The Insurance Cycle Flashcards
(8 cards)
What is meant by supply and demand?
The relationship between price of commodity and the quantity traded. Ideal balance is quantity supplied = quality demanded which is called equilibrium.
Tools to manage supply and demand
Historic and current info, competitive pricing and exclusivity of the product.
Necessities vs Luxuries
Insurance is not generally a luxury as purchase can be obligatory or required as a term of business.
If a necessity price increase has less of an impact on demand as opposed for a luxury.
Price elasticity of demand
Working out how much the demand goes down as the price goes up.

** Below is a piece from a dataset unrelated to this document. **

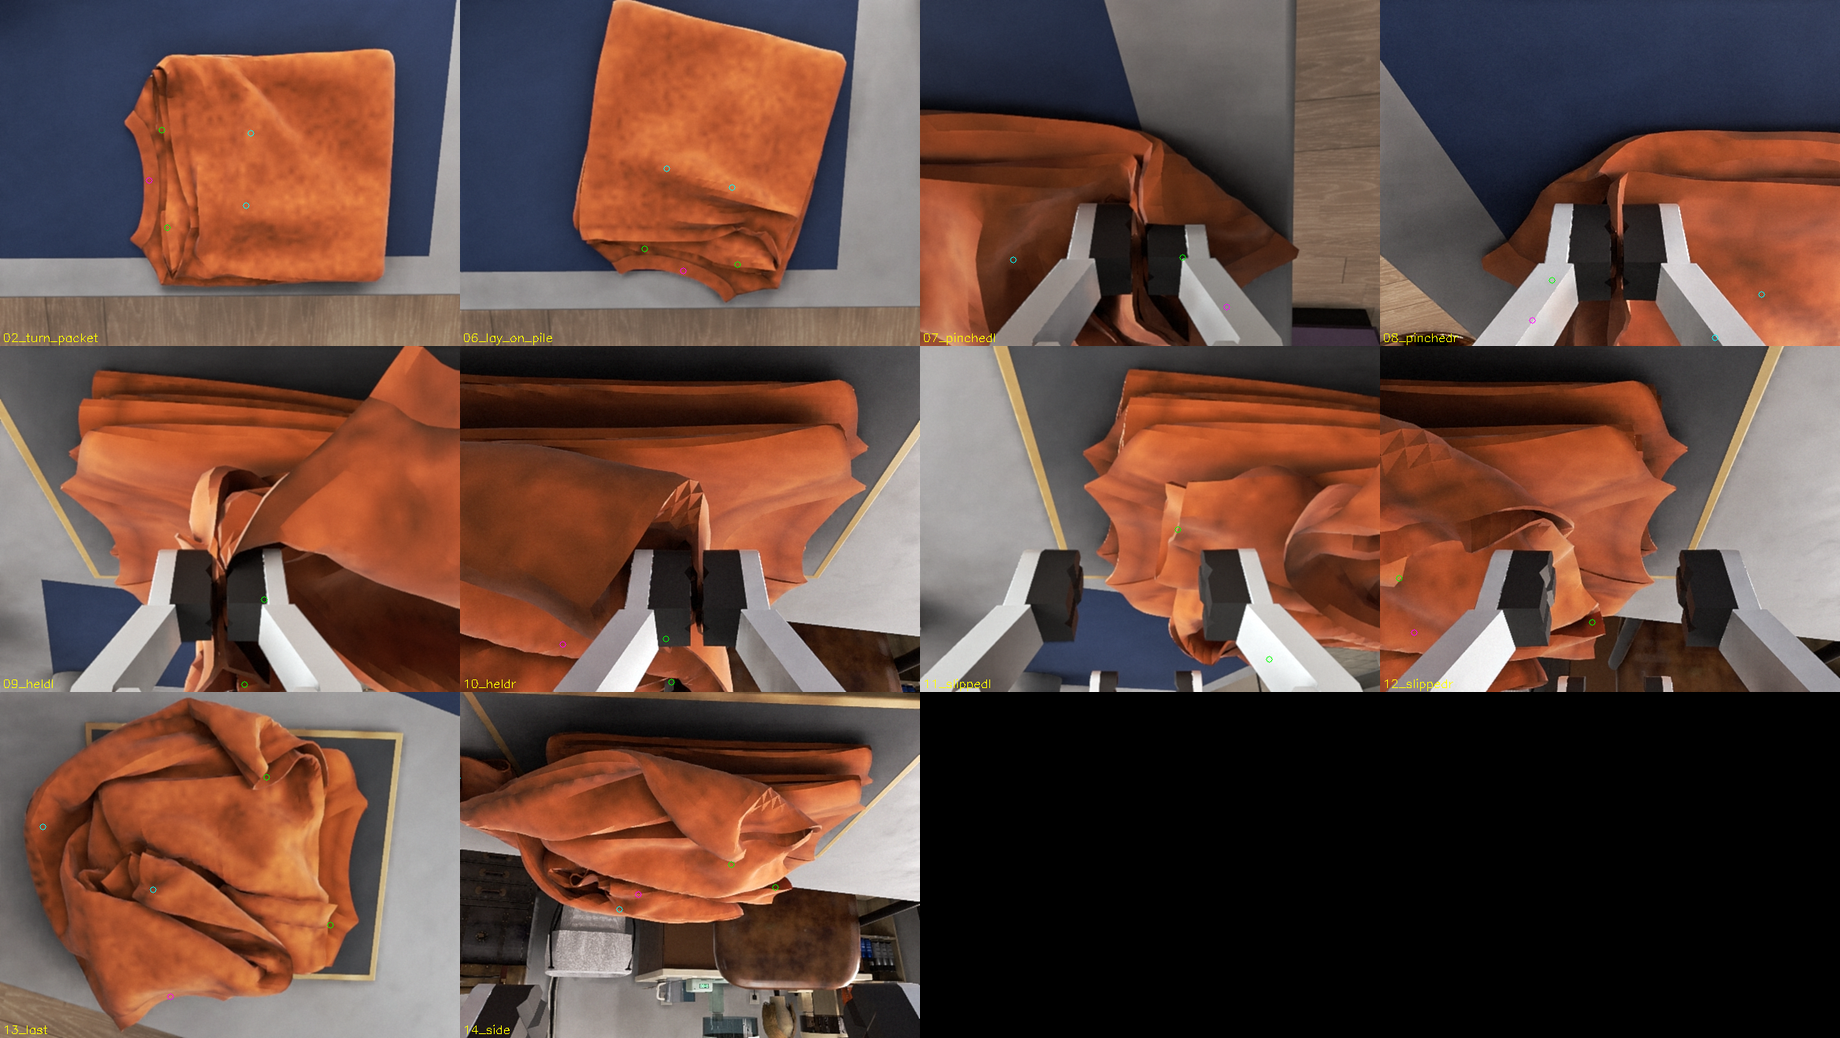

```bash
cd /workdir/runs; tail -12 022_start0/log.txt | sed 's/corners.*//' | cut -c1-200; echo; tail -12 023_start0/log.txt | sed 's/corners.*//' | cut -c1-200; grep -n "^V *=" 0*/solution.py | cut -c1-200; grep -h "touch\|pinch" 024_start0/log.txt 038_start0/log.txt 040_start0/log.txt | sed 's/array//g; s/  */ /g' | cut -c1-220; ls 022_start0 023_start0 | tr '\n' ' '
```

Equilibrium, under-supply, over-supply
- Equilibrium: there is enough supply to meet demand
- Under-supply: not enough supply to meet demand
- Oversupply: more than enough supply to meet demand
Hard market
A hard market is one where there is an excess of demand over supply and insurers can influence rates due to less capacity (a soft market is the opposite).
Legal and political influences on the insurance cycle
- Law might change to make more or fewer insurance types compulsory.
- Law might change to extend liabilities for which insureds can be found responsible (every during currency of policy)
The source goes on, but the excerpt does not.